Analysis: The main part of section 41(1) deems default on expiry of the time for payment, but the proviso suspends that consequence while an appeal remains undisposed of. In such a case the assessing authority may treat the assessee as not being in default, and if he proposes otherwise, he must refer the matter to the appellate authority and cannot act as though the assessee is in default until orders are received. The power to impose penalty under section 42(1) is discretionary and is available only after the statutory conditions governing default have been satisfied. That discretion is required to be exercised judicially and by reference to relevant circumstances.
Conclusion: Yes. The proviso makes prior sanction of the appellate authority necessary before the assessee can be treated as in default during the pendency of the appeal, and penalty under section 42(1) can follow only after that statutory safeguard is complied with.
Issue (ii): Whether the impugned order was invalid for failing to disclose the sanction obtained and the reasons showing judicial exercise of discretion.
Analysis: An order made under the proviso to section 41(1) and under section 42(1) must be a positive, communicable decision and should disclose the jurisdictional basis, including the fact of prior sanction where that sanction is the source of authority to proceed. Because the decision affects substantive rights and may expose the assessee to penalty, the order must show on its face that the officer applied his mind to relevant considerations and exercised discretion judicially. The impugned order contained no statement of prior sanction and no indication of any reasoned exercise of discretion. The defect was not cured by the contents of the departmental record.

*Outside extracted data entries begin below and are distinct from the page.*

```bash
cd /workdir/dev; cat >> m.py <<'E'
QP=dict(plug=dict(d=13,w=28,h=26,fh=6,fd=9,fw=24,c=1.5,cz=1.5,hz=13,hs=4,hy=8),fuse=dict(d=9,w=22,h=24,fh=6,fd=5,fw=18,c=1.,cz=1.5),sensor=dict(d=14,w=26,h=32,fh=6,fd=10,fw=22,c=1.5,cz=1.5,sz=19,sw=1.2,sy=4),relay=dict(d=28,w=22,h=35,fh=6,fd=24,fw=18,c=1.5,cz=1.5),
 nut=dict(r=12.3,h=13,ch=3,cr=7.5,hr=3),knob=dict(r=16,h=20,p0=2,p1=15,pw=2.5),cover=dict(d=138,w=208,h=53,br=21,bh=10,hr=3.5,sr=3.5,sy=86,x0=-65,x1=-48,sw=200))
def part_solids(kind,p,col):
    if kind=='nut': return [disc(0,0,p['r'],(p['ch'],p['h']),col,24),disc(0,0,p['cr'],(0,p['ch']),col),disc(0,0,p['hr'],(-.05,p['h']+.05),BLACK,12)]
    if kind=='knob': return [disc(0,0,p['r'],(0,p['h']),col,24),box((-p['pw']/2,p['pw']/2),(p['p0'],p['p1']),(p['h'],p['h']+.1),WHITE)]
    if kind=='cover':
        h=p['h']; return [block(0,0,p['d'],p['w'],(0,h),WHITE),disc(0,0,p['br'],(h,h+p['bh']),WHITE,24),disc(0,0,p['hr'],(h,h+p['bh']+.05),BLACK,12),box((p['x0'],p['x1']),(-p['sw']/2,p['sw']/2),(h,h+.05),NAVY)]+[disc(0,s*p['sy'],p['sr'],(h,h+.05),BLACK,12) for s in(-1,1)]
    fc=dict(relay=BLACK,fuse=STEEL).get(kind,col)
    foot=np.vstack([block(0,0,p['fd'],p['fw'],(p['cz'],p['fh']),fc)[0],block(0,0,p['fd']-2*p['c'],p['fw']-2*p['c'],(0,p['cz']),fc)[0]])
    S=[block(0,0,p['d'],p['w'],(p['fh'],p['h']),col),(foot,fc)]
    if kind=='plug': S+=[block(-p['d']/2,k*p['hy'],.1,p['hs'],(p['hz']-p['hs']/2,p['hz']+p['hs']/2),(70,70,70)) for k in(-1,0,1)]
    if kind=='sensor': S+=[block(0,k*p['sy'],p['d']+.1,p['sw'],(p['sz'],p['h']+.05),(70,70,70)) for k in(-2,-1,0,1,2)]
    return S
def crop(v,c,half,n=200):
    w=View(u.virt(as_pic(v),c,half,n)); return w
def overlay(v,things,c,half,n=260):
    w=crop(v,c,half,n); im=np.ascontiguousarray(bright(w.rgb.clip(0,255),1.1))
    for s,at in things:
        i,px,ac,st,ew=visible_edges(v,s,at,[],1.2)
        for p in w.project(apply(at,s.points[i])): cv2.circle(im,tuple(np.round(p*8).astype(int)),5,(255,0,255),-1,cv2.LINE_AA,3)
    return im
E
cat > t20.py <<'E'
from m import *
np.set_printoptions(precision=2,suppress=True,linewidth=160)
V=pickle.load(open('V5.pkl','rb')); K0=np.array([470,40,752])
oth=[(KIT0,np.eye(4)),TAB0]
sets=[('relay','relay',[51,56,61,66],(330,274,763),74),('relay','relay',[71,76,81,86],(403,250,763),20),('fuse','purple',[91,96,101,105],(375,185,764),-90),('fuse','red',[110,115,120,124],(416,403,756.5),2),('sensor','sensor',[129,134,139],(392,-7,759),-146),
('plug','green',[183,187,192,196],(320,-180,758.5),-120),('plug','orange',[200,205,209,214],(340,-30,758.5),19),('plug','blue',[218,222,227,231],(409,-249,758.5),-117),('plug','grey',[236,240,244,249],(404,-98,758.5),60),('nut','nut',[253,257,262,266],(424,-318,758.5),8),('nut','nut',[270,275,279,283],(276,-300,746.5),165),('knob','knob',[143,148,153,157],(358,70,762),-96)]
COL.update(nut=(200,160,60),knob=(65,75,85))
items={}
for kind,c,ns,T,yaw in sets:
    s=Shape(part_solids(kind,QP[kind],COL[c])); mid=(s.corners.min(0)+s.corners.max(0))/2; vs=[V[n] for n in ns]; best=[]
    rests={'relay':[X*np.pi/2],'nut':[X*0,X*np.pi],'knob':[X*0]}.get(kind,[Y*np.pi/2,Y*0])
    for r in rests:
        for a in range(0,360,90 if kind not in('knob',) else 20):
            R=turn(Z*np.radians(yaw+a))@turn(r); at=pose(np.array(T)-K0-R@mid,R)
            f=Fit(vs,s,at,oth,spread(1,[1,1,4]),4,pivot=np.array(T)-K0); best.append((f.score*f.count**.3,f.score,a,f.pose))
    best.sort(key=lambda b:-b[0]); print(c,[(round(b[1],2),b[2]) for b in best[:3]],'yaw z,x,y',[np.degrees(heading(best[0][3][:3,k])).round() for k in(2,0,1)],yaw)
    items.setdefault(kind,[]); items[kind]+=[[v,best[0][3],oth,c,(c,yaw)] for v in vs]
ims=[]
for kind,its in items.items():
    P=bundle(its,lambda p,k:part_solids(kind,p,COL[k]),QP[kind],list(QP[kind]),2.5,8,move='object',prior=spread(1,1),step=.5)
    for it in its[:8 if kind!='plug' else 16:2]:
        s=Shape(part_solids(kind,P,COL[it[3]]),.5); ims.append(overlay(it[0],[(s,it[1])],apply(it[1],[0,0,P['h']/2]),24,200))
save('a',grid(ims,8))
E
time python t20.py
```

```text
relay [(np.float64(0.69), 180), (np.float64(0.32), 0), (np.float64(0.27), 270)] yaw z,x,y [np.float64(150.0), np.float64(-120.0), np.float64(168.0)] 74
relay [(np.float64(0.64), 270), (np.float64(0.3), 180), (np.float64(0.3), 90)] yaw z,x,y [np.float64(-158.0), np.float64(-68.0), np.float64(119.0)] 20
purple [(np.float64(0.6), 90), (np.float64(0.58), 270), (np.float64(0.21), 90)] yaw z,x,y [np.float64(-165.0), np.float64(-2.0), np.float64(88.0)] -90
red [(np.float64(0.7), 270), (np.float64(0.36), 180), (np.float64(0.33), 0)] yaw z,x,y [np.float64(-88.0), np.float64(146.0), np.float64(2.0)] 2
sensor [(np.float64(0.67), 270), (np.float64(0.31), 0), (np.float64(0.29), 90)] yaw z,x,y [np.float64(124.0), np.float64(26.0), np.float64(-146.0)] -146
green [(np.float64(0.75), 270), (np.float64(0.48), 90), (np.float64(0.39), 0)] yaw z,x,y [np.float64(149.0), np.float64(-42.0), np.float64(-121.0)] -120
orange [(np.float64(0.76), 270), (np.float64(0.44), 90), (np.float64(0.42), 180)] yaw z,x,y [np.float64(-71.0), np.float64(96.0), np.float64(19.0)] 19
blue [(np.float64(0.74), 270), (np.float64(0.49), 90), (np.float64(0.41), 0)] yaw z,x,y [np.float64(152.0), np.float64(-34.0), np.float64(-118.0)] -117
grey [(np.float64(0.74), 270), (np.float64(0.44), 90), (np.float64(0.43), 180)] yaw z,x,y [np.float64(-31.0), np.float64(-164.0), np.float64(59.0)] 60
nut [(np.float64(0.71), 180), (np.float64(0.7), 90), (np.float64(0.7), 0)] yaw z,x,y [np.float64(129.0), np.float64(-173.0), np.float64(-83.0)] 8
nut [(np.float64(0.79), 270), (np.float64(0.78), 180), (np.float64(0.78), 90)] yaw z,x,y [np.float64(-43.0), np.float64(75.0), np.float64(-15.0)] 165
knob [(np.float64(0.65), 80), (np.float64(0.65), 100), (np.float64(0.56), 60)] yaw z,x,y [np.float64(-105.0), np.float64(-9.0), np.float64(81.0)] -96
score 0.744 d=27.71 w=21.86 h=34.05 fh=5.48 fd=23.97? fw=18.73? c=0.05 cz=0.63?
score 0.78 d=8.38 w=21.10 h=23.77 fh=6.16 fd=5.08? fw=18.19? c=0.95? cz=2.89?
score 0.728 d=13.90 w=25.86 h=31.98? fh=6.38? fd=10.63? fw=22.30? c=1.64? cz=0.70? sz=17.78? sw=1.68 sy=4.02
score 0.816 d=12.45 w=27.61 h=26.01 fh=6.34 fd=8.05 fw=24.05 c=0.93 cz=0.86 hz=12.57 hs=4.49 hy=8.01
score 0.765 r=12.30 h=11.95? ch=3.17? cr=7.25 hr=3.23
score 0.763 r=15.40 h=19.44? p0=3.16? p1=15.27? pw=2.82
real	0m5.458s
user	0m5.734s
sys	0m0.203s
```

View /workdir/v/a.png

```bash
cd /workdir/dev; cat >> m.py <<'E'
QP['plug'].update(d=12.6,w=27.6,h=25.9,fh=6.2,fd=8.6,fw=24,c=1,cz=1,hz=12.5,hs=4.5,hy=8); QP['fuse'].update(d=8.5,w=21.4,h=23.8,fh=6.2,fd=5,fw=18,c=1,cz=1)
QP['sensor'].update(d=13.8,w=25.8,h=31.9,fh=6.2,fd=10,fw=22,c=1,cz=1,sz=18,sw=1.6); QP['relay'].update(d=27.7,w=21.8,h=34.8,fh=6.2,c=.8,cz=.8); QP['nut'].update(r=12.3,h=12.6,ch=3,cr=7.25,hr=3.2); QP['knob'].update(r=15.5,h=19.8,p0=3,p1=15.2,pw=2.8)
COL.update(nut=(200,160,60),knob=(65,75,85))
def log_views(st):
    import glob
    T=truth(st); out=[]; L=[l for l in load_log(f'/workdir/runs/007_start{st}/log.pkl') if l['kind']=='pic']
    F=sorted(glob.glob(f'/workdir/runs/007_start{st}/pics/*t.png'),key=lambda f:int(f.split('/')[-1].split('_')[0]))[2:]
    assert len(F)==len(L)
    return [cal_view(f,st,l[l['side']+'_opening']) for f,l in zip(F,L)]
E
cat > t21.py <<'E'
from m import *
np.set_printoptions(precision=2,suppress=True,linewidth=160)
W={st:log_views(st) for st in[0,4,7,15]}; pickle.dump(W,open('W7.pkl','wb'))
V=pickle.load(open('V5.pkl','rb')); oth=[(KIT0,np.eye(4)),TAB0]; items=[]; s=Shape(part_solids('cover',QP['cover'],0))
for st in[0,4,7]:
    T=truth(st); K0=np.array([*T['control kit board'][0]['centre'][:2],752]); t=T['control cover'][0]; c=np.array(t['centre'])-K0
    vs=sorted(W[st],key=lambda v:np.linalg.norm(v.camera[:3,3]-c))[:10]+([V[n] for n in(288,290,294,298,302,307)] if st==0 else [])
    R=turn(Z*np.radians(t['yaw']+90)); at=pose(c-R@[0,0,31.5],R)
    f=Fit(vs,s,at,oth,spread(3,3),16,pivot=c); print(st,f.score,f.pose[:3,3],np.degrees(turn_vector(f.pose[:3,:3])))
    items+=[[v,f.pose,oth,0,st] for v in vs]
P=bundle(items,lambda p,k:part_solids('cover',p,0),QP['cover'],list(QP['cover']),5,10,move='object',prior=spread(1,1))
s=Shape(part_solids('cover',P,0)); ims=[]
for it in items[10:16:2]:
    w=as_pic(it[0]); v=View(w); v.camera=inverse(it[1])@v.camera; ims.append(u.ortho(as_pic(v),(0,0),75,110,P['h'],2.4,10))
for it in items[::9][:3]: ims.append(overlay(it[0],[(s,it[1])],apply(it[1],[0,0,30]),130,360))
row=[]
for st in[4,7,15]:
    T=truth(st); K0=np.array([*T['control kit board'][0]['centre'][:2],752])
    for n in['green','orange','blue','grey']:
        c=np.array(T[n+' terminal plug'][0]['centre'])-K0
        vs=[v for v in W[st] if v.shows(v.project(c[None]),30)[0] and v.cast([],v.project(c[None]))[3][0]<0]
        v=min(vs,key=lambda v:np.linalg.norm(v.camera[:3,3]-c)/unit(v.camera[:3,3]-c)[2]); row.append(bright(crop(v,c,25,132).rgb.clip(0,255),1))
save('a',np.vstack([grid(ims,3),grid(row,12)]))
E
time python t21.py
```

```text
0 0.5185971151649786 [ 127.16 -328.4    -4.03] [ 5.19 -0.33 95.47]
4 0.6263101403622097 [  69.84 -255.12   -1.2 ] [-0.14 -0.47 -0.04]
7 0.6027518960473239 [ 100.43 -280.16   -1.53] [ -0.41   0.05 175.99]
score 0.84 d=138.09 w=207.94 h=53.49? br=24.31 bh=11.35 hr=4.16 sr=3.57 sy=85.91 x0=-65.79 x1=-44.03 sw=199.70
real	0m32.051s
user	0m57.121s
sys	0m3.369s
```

Conclusion: The order was invalid and liable to be quashed because it failed to disclose the essential jurisdictional fact and did not show a judicial exercise of discretion.
Final Conclusion: The writ petition succeeded and the penalty order and consequential demand were set aside, leaving no costs order against the assessee.
Ratio Decidendi: When a taxing statute makes the continuation of default dependent on an appellate-sanctioned decision during the pendency of an appeal, the assessing authority must record that sanction and must show a judicially reasoned exercise of discretion before imposing penalty; omission to disclose these essentials renders the order invalid.